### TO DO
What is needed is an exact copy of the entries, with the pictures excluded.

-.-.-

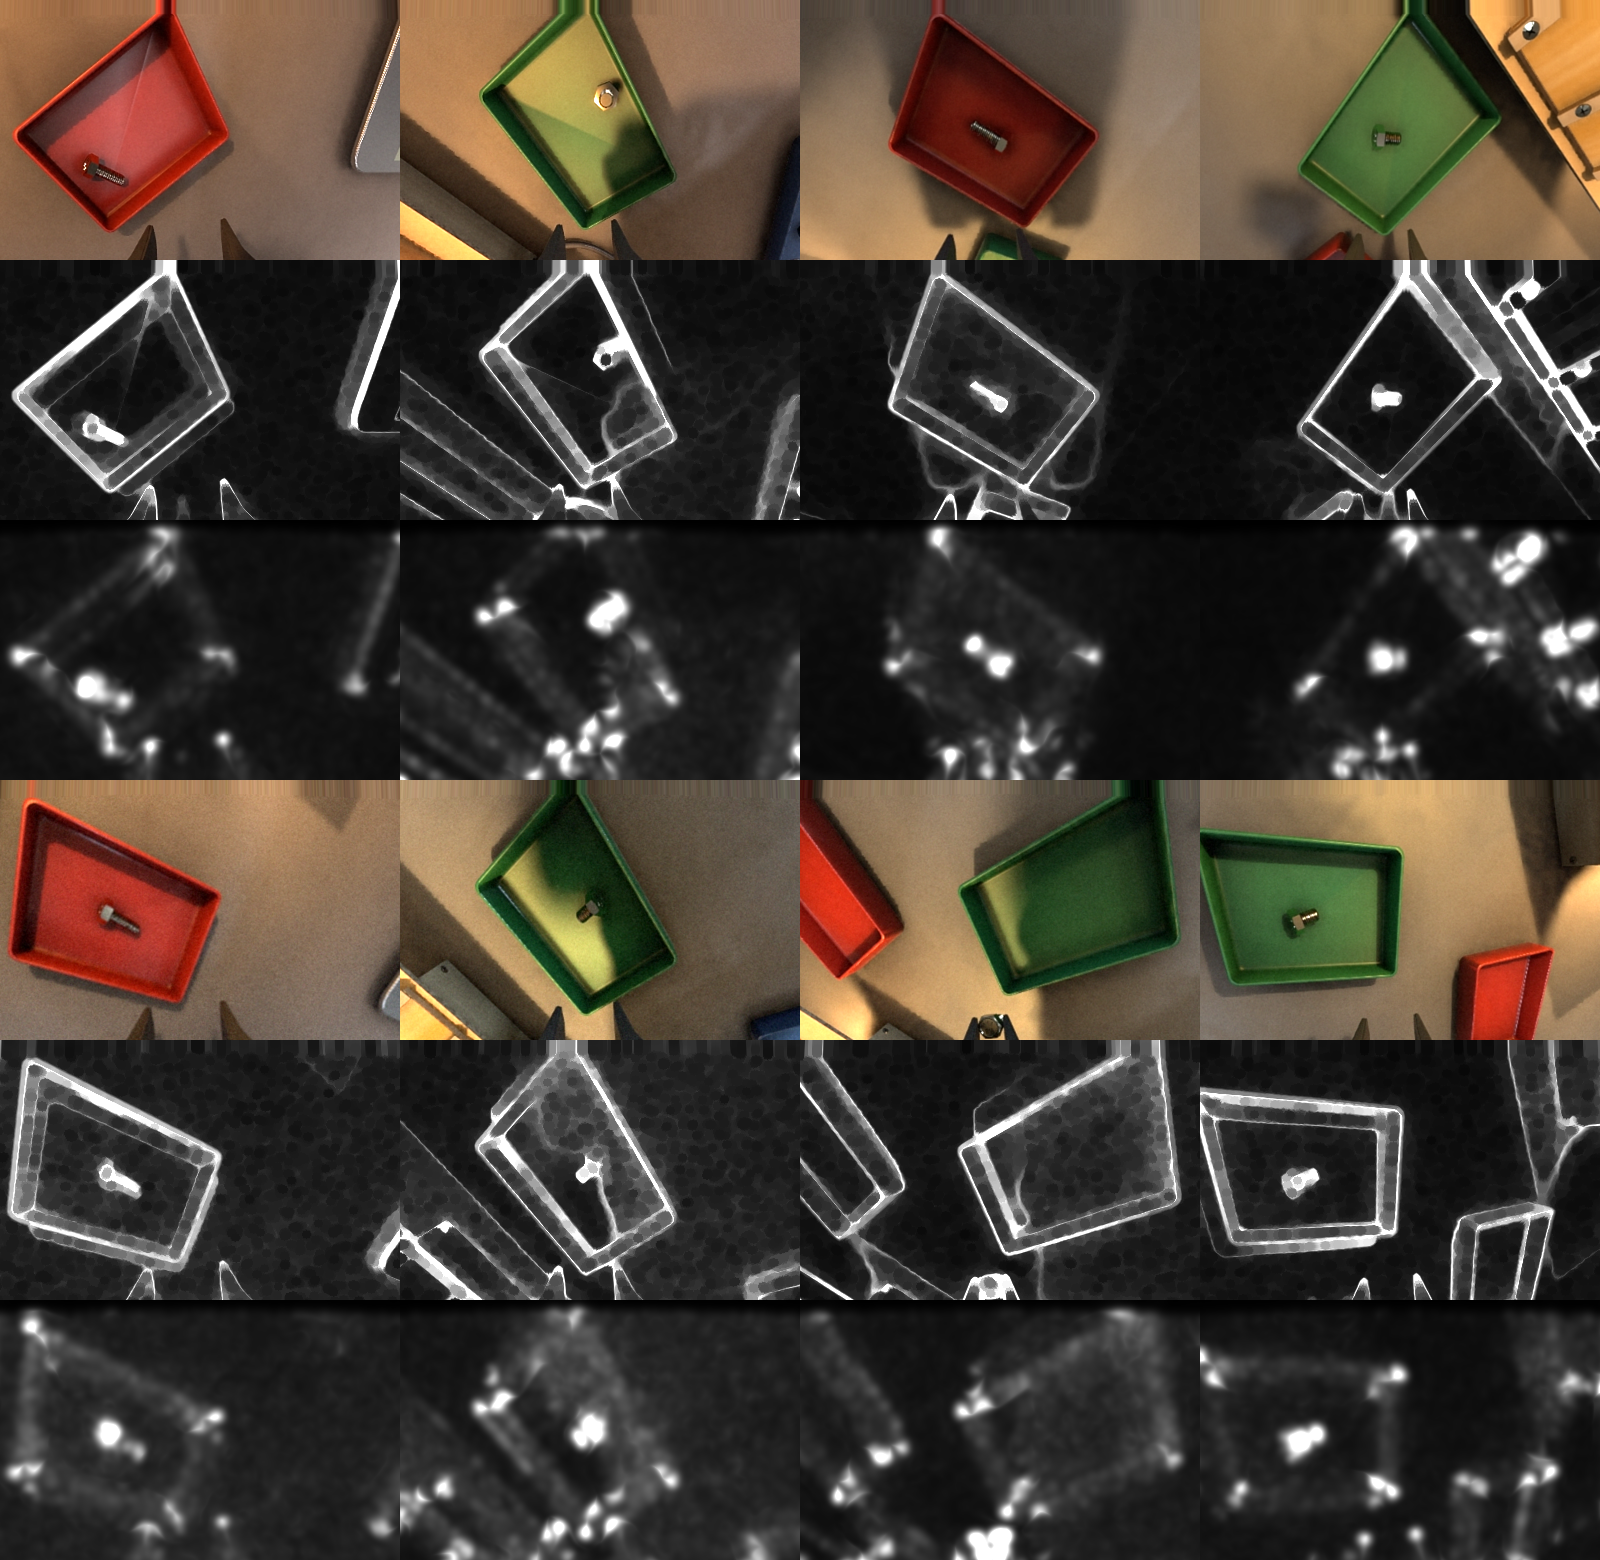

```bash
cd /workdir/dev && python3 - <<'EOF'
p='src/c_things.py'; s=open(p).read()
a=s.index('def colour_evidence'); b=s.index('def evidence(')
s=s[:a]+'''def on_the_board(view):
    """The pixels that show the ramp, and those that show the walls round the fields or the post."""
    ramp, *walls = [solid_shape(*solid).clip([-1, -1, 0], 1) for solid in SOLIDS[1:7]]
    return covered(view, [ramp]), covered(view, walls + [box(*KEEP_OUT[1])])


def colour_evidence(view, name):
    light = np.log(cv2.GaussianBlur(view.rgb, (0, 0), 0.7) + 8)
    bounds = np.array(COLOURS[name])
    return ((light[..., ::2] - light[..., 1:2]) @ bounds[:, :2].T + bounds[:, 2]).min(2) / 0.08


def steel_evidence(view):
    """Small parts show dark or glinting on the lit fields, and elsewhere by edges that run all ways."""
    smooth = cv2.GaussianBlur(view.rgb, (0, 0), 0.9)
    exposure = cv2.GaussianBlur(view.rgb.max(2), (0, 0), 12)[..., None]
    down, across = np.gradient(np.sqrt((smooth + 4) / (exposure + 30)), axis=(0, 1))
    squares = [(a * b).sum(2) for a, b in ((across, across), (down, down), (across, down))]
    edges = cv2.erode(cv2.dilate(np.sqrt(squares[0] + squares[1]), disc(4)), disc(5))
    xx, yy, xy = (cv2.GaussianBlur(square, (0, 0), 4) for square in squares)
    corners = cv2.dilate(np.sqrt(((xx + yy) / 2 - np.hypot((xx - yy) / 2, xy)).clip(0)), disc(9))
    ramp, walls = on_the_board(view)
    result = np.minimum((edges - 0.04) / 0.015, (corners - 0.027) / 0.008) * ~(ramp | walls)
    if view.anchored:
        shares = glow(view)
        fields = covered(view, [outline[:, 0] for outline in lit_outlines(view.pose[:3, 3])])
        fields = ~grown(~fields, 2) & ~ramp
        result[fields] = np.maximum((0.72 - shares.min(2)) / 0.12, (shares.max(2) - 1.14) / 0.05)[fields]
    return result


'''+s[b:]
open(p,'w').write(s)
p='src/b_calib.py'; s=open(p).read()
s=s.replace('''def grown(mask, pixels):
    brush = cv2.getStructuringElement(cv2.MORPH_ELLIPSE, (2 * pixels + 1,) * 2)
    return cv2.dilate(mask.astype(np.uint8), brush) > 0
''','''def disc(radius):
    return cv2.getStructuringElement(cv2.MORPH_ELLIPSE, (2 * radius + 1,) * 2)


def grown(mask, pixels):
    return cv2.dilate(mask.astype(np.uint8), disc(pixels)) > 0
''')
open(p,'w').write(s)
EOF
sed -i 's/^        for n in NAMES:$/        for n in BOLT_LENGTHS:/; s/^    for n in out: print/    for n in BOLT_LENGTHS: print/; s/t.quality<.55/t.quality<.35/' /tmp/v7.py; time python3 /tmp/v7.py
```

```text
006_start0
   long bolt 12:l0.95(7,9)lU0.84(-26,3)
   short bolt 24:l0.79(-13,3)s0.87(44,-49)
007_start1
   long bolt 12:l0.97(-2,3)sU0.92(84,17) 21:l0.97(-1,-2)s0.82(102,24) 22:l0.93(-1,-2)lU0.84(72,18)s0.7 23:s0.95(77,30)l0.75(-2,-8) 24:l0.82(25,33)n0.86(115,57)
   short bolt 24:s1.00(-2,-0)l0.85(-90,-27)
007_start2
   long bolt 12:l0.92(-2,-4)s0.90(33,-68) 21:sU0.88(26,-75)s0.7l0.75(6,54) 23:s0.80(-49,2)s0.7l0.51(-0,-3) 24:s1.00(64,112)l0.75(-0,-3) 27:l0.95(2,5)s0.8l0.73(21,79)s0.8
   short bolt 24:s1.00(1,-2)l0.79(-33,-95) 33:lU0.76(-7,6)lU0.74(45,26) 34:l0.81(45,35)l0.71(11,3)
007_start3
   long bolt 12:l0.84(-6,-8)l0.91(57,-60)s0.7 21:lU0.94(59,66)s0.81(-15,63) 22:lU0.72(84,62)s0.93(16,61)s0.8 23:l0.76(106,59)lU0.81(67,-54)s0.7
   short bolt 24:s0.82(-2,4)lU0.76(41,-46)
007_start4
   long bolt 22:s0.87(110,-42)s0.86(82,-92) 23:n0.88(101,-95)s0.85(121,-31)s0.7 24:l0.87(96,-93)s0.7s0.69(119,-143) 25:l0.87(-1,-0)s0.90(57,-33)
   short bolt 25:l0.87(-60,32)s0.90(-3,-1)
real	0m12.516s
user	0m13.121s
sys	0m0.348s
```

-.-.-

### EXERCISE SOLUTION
```bash
cd /workdir/dev && python3 - <<'EOF'
p='src/c_things.py'; s=open(p).read()
a=s.index('def colour_evidence'); b=s.index('def evidence(')
s=s[:a]+'''def on_the_board(view):
    """The pixels that show the ramp, and those that show the walls round the fields or the post."""
    ramp, *walls = [solid_shape(*solid).clip([-1, -1, 0], 1) for solid in SOLIDS[1:7]]
    return covered(view, [ramp]), covered(view, walls + [box(*KEEP_OUT[1])])


def colour_evidence(view, name):
    light = np.log(cv2.GaussianBlur(view.rgb, (0, 0), 0.7) + 8)
    bounds = np.array(COLOURS[name])
    return ((light[..., ::2] - light[..., 1:2]) @ bounds[:, :2].T + bounds[:, 2]).min(2) / 0.08


def steel_evidence(view):
    """Small parts show dark or glinting on the lit fields, and elsewhere by edges that run all ways."""
    smooth = cv2.GaussianBlur(view.rgb, (0, 0), 0.9)
    exposure = cv2.GaussianBlur(view.rgb.max(2), (0, 0), 12)[..., None]
    down, across = np.gradient(np.sqrt((smooth + 4) / (exposure + 30)), axis=(0, 1))
    squares = [(a * b).sum(2) for a, b in ((across, across), (down, down), (across, down))]
    edges = cv2.erode(cv2.dilate(np.sqrt(squares[0] + squares[1]), disc(4)), disc(5))
    xx, yy, xy = (cv2.GaussianBlur(square, (0, 0), 4) for square in squares)
    corners = cv2.dilate(np.sqrt(((xx + yy) / 2 - np.hypot((xx - yy) / 2, xy)).clip(0)), disc(9))
    ramp, walls = on_the_board(view)
    result = np.minimum((edges - 0.04) / 0.015, (corners - 0.027) / 0.008) * ~(ramp | walls)
    if view.anchored:
        shares = glow(view)
        fields = covered(view, [outline[:, 0] for outline in lit_outlines(view.pose[:3, 3])])
        fields = ~grown(~fields, 2) & ~ramp
        result[fields] = np.maximum((0.72 - shares.min(2)) / 0.12, (shares.max(2) - 1.14) / 0.05)[fields]
    return result


'''+s[b:]
open(p,'w').write(s)
p='src/b_calib.py'; s=open(p).read()
s=s.replace('''def grown(mask, pixels):
    brush = cv2.getStructuringElement(cv2.MORPH_ELLIPSE, (2 * pixels + 1,) * 2)
    return cv2.dilate(mask.astype(np.uint8), brush) > 0
''','''def disc(radius):
    return cv2.getStructuringElement(cv2.MORPH_ELLIPSE, (2 * radius + 1,) * 2)


def grown(mask, pixels):
    return cv2.dilate(mask.astype(np.uint8), disc(pixels)) > 0
''')
open(p,'w').write(s)
EOF
sed -i 's/^        for n in NAMES:$/        for n in BOLT_LENGTHS:/; s/^    for n in out: print/    for n in BOLT_LENGTHS: print/; s/t.quality<.55/t.quality<.35/' /tmp/v7.py; time python3 /tmp/v7.py
```

```text
006_start0
   long bolt 12:l0.95(7,9)lU0.84(-26,3)
   short bolt 24:l0.79(-13,3)s0.87(44,-49)
007_start1
   long bolt 12:l0.97(-2,3)sU0.92(84,17) 21:l0.97(-1,-2)s0.82(102,24) 22:l0.93(-1,-2)lU0.84(72,18)s0.7 23:s0.95(77,30)l0.75(-2,-8) 24:l0.82(25,33)n0.86(115,57)
   short bolt 24:s1.00(-2,-0)l0.85(-90,-27)
007_start2
   long bolt 12:l0.92(-2,-4)s0.90(33,-68) 21:sU0.88(26,-75)s0.7l0.75(6,54) 23:s0.80(-49,2)s0.7l0.51(-0,-3) 24:s1.00(64,112)l0.75(-0,-3) 27:l0.95(2,5)s0.8l0.73(21,79)s0.8
   short bolt 24:s1.00(1,-2)l0.79(-33,-95) 33:lU0.76(-7,6)lU0.74(45,26) 34:l0.81(45,35)l0.71(11,3)
007_start3
   long bolt 12:l0.84(-6,-8)l0.91(57,-60)s0.7 21:lU0.94(59,66)s0.81(-15,63) 22:lU0.72(84,62)s0.93(16,61)s0.8 23:l0.76(106,59)lU0.81(67,-54)s0.7
   short bolt 24:s0.82(-2,4)lU0.76(41,-46)
007_start4
   long bolt 22:s0.87(110,-42)s0.86(82,-92) 23:n0.88(101,-95)s0.85(121,-31)s0.7 24:l0.87(96,-93)s0.7s0.69(119,-143) 25:l0.87(-1,-0)s0.90(57,-33)
   short bolt 25:l0.87(-60,32)s0.90(-3,-1)
real	0m12.516s
user	0m13.121s
sys	0m0.348s
```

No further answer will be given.